Artificial intelligence, or AI, has been the buzzword since late 2022 when OpenAI released ChatGPT.
Trained on large language models, ChatGPT sparked a revolution in the way AI understands and responds to user inputs.
Termed generative AI, the sector has seen massive investments from the likes of trillion-dollar blue-chip technology companies such as Microsoft, Meta Platforms, and Alphabet.
More recently, US President Donald Trump announced the Stargate project which involves a US$500 billion investment to build AI infrastructure in the US.

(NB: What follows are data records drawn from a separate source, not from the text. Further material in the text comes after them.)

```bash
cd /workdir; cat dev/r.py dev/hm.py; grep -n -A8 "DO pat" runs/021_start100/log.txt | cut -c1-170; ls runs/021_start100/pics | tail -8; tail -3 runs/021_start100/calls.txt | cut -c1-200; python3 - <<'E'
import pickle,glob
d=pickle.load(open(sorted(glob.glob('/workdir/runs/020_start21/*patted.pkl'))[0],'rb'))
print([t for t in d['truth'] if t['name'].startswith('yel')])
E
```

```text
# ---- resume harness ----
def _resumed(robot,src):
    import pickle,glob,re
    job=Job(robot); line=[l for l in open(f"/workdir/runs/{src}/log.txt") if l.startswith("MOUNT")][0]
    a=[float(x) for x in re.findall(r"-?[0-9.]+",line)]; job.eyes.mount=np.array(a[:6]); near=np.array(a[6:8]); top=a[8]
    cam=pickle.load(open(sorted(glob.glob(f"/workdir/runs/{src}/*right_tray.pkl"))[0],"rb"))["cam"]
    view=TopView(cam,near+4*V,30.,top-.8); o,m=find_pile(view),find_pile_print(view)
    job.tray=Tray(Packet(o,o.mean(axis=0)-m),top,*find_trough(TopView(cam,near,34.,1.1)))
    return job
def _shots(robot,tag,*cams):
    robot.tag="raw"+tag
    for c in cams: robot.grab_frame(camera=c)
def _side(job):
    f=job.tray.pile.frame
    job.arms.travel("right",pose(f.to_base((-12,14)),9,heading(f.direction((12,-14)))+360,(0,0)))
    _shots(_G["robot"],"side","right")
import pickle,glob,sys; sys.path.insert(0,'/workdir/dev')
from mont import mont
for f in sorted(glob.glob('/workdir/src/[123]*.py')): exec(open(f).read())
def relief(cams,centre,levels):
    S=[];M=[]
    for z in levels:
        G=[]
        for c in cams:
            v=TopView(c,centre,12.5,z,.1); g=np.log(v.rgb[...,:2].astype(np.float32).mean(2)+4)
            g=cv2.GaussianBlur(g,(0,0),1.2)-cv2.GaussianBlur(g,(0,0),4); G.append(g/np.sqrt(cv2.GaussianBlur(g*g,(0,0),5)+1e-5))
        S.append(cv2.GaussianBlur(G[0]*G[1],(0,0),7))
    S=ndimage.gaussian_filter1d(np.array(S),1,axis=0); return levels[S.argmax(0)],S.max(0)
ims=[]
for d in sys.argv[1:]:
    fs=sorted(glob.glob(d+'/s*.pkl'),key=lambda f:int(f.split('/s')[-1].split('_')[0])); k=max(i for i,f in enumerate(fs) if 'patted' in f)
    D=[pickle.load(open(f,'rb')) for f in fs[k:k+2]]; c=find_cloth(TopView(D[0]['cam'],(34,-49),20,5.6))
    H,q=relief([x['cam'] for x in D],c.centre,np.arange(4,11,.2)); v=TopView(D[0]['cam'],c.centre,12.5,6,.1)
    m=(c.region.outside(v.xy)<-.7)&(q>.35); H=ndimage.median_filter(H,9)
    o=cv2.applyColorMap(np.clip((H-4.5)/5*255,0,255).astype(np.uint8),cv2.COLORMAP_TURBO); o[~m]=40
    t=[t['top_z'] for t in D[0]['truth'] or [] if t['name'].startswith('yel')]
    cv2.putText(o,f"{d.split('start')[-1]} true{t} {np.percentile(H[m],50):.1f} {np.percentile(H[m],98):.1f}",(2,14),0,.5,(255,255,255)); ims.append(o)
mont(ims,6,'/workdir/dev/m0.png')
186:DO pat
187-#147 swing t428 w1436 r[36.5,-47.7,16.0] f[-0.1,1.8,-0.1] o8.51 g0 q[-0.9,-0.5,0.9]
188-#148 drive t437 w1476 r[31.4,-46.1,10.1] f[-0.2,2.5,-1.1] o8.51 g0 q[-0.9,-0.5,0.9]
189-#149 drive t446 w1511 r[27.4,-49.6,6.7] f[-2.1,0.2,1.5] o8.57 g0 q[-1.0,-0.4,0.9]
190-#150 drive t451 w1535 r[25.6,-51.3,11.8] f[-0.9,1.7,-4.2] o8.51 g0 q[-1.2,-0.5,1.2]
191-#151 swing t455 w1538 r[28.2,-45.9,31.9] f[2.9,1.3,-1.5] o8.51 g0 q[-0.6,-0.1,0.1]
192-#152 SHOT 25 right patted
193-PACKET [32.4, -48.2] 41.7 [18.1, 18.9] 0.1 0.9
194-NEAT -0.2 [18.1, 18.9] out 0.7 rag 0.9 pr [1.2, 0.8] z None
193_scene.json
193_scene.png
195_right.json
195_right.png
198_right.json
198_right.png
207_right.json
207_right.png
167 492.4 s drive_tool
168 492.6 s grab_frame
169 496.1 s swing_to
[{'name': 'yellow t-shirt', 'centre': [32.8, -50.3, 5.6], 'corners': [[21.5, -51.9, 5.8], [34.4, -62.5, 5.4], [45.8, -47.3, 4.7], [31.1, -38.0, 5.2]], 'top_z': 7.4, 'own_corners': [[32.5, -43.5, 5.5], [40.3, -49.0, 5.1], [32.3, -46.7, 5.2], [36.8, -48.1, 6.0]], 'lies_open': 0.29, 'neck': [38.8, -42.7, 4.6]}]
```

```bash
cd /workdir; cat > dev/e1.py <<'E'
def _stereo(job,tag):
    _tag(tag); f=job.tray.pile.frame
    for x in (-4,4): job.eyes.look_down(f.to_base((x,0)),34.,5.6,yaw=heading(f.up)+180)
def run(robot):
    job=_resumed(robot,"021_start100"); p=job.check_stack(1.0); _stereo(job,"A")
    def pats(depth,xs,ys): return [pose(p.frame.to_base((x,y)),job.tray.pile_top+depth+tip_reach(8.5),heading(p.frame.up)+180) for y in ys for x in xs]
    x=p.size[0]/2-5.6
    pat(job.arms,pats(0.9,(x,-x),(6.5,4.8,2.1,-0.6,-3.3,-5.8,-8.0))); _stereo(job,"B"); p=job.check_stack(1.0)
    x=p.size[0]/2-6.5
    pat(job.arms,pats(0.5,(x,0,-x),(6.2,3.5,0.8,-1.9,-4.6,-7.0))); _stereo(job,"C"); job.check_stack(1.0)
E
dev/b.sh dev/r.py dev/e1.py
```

Such infrastructure includes AI-ready data centres which are equipped to handle high levels of power consumption and data requirements.
With AI looking to be an enduring trend, here are four Singapore data centre REITs that can give you a front row seat to the action within this space.
Keppel DC REIT is a data centre REIT with a portfolio of 25 data centres across 10 countries.
The REIT’s assets under management (AUM) stood at approximately S$5 billion as of 31 December 2024.
For 2024, the REIT saw its gross revenue rise 10.3% year on year to S$310.3 million while its net property income (NPI) increased by 6.3% year on year to S$260.3 million.
Although finance costs increased by 6.2% year on year to S$51.5 million, this was more than offset by a 40.8% year-on-year surge in finance income arising from the REIT’s Australian Data Centre Note.
As a result, distribution per unit (DPU) inched up 0.7% year on year to S$0.09451.
Keppel DC REIT maintained a high portfolio occupancy of 97.2% with a long portfolio weighted average lease expiry (WALE) of 6.3 years by net lettable area.
Because of strong demand for data centres, the portfolio enjoyed a positive rental reversion of ~39% for 2024.
There could be more upside for the REIT’s DPU as it completed the acquisition of a 99.49% economic interest in two Singapore data centres.
With an aggregate leverage of 31.5% , the REIT still has adequate debt headroom to undertake more yield-accretive acquisitions.
Digital Core REIT, or DCR, owns a portfolio of 10 data centres with an AUM of US$1.4 billion.
The REIT enjoyed a high portfolio occupancy of 93% as of 30 September 2024 with a long WALE of five years based on annualised rent.
DCR reported a mixed set of earnings for the first nine months of 2024 (9M 2024).
Revenue and NPI dipped by 9.7% and 11.3% year on year, respectively, to US$72 million and US$45.3 million.
However, distributable income increased by 9.7% year on year to US$34.5 million.
DCR had a gearing ratio of 34.8% with a debt headroom of around US$100 million before it hits the 40% gearing level.
The REIT has a strong sponsor in Digital Realty Trust which has a US$15 billion acquisition pipeline that can be injected into DCR in the future.
Mapletree Industrial Trust, or MIT, is an industrial REIT with a portfolio of 56 properties in the US, 83 in Singapore, and two in Japan.
MIT’s AUM stood at S$9.2 billion as of 31 December 2024.
For the third quarter of fiscal 2025 (3Q FY2025), the industrial REIT reported a 2% year-on-year increase in gross revenue to S$177.3 million.
NPI improved by 2.6% year on year to S$133.2 million while DPU crept up 1.5% year on year to S$0.0341.
Close to 56% of MIT’s portfolio comprises data centres which are spread across the US, Japan, and Singapore.
Overall occupancy stood at 92.1% for 3Q FY2025 and the portfolio’s WALE by gross rental income was 4.5 years.
The portfolio’s weighted average rental reversion for renewal leases was 9.8%, signalling continued strong demand for the REIT’s properties.
MIT recently acquired a freehold property in Tokyo, Japan, with future redevelopment potential into a new data centre.
CapitaLand Ascendas REIT, or CLAR, is Singapore’s oldest industrial REIT.
CLAR’s portfolio AUM stood at S$16.8 billion as of 31 December 2024 and of this portfolio value, around 9% comprised data centres in both Singapore and the UK.
The REIT reported a commendable set of earnings for 2024 with gross revenue rising 2.9% year on year to S$1.5 billion.
NPI increased by 2.6% year on year to S$1.05 billion while DPU crept up 0.3% year on year to S$0.15205.
CLAR reported a healthy portfolio occupancy of 92.8% as of 31 December 2024 and saw positive rental reversion of 11.6% across its portfolio.
The manager completed two acquisitions last year worth S$248.2 million and divested four properties worth S$177 million in both Australia and Singapore.
The industrial REIT is also undertaking eight projects worth S$803.6 million that are undergoing development, redevelopment or refurbishment to improve the portfolio’s returns.